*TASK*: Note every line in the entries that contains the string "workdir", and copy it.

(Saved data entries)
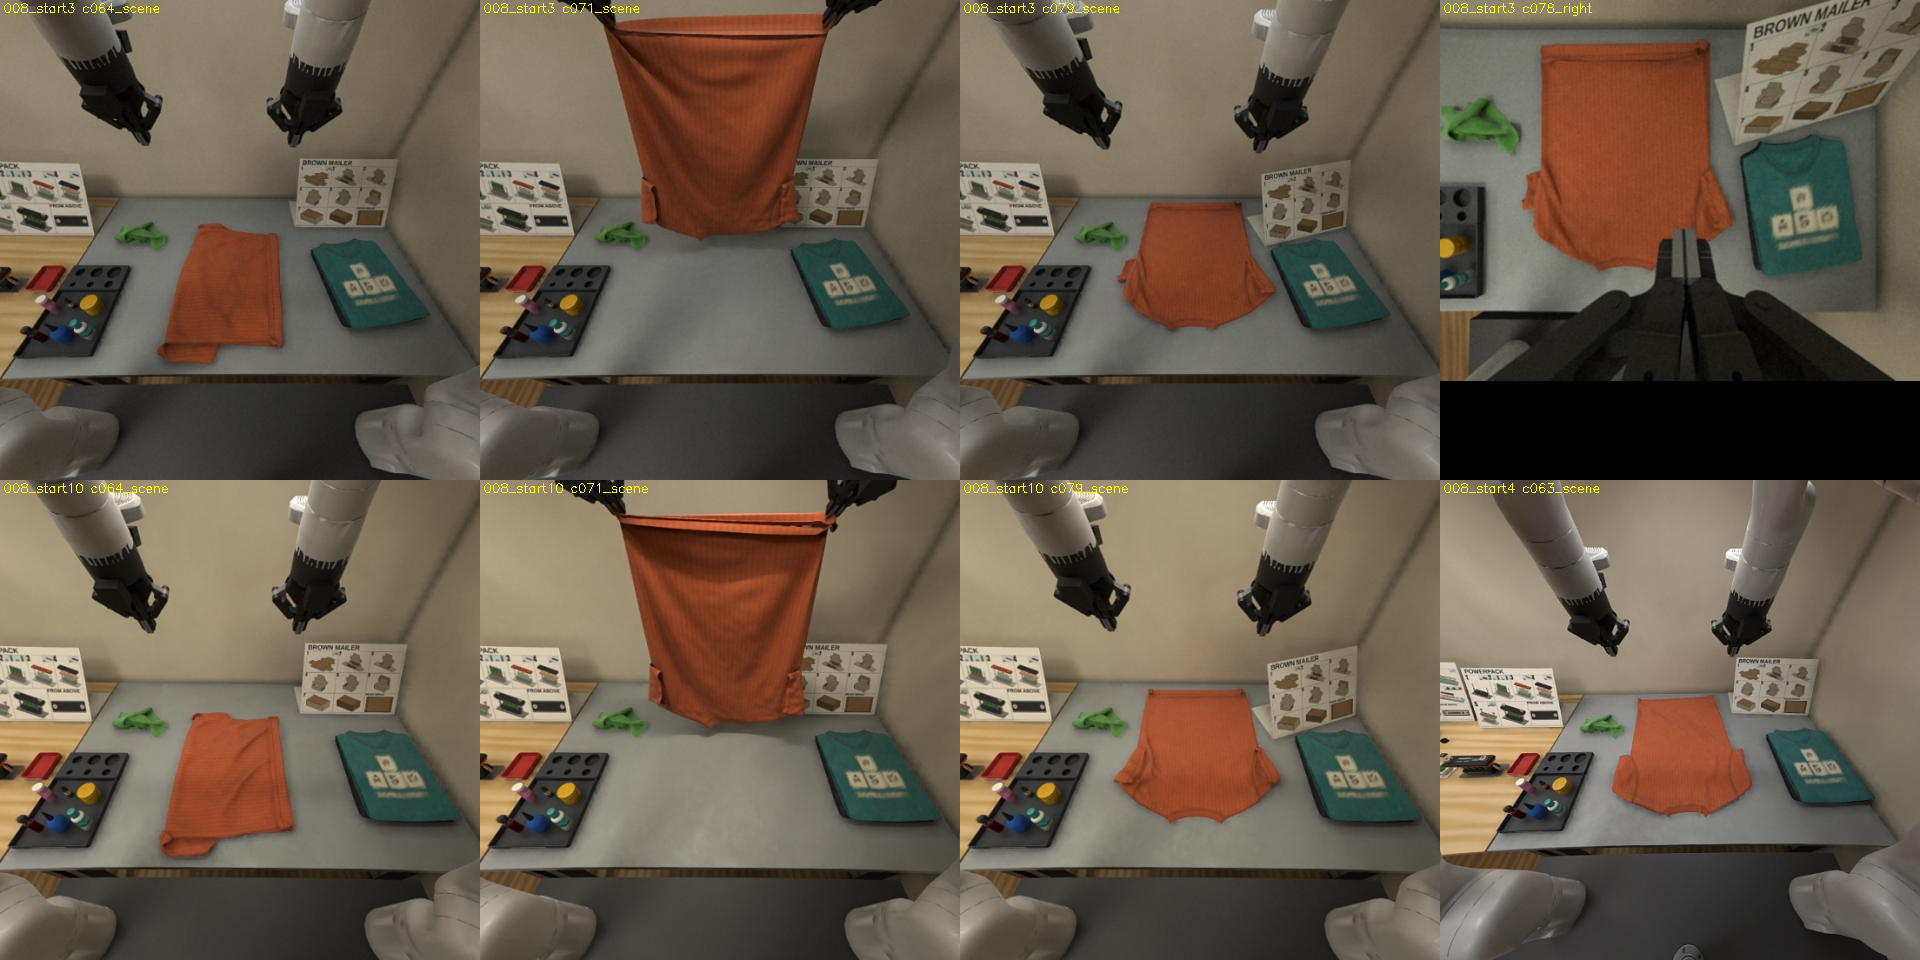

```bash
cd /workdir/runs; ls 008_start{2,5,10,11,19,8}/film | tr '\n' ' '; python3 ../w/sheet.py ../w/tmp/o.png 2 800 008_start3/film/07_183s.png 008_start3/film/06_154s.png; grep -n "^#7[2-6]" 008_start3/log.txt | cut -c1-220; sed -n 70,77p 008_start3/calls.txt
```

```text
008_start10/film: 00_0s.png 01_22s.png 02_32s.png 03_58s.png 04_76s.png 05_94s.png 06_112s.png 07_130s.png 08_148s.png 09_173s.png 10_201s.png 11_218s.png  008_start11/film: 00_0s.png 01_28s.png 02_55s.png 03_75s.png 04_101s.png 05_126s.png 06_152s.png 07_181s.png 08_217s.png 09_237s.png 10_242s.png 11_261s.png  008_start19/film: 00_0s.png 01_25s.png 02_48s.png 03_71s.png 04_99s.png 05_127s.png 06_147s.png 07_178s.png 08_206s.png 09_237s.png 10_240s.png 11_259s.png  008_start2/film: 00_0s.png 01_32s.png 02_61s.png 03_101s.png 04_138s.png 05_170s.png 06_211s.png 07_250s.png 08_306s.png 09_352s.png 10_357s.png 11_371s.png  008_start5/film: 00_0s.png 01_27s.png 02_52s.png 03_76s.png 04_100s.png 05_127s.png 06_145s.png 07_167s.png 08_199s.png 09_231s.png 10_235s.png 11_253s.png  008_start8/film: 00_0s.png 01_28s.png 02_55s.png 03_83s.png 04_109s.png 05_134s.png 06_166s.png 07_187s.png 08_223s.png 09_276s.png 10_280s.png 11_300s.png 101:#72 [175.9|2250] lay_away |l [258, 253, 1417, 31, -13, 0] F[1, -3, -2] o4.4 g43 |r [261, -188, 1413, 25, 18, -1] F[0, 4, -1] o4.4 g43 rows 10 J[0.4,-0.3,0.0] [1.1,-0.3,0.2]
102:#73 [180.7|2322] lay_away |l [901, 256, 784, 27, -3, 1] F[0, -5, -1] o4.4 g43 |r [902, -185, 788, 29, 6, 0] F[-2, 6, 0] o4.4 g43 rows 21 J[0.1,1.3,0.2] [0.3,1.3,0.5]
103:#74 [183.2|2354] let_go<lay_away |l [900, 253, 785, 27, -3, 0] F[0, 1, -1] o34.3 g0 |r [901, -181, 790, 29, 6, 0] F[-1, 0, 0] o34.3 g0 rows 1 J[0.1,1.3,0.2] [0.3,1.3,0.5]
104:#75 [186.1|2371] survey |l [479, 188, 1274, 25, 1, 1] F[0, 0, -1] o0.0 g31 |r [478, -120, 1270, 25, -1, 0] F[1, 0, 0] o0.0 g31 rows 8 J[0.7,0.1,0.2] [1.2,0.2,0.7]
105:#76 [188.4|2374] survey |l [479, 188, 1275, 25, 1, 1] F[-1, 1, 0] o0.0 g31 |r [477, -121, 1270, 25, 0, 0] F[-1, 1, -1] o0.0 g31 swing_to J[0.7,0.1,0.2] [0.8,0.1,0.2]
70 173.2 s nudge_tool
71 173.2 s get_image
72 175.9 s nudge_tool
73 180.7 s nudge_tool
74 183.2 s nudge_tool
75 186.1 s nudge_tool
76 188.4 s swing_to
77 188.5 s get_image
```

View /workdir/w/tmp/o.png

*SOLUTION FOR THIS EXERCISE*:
cd /workdir/runs; ls 008_start{2,5,10,11,19,8}/film | tr '\n' ' '; python3 ../w/sheet.py ../w/tmp/o.png 2 800 008_start3/film/07_183s.png 008_start3/film/06_154s.png; grep -n "^#7[2-6]" 008_start3/log.txt | cut -c1-220; sed -n 70,77p 008_start3/calls.txt
View /workdir/w/tmp/o.png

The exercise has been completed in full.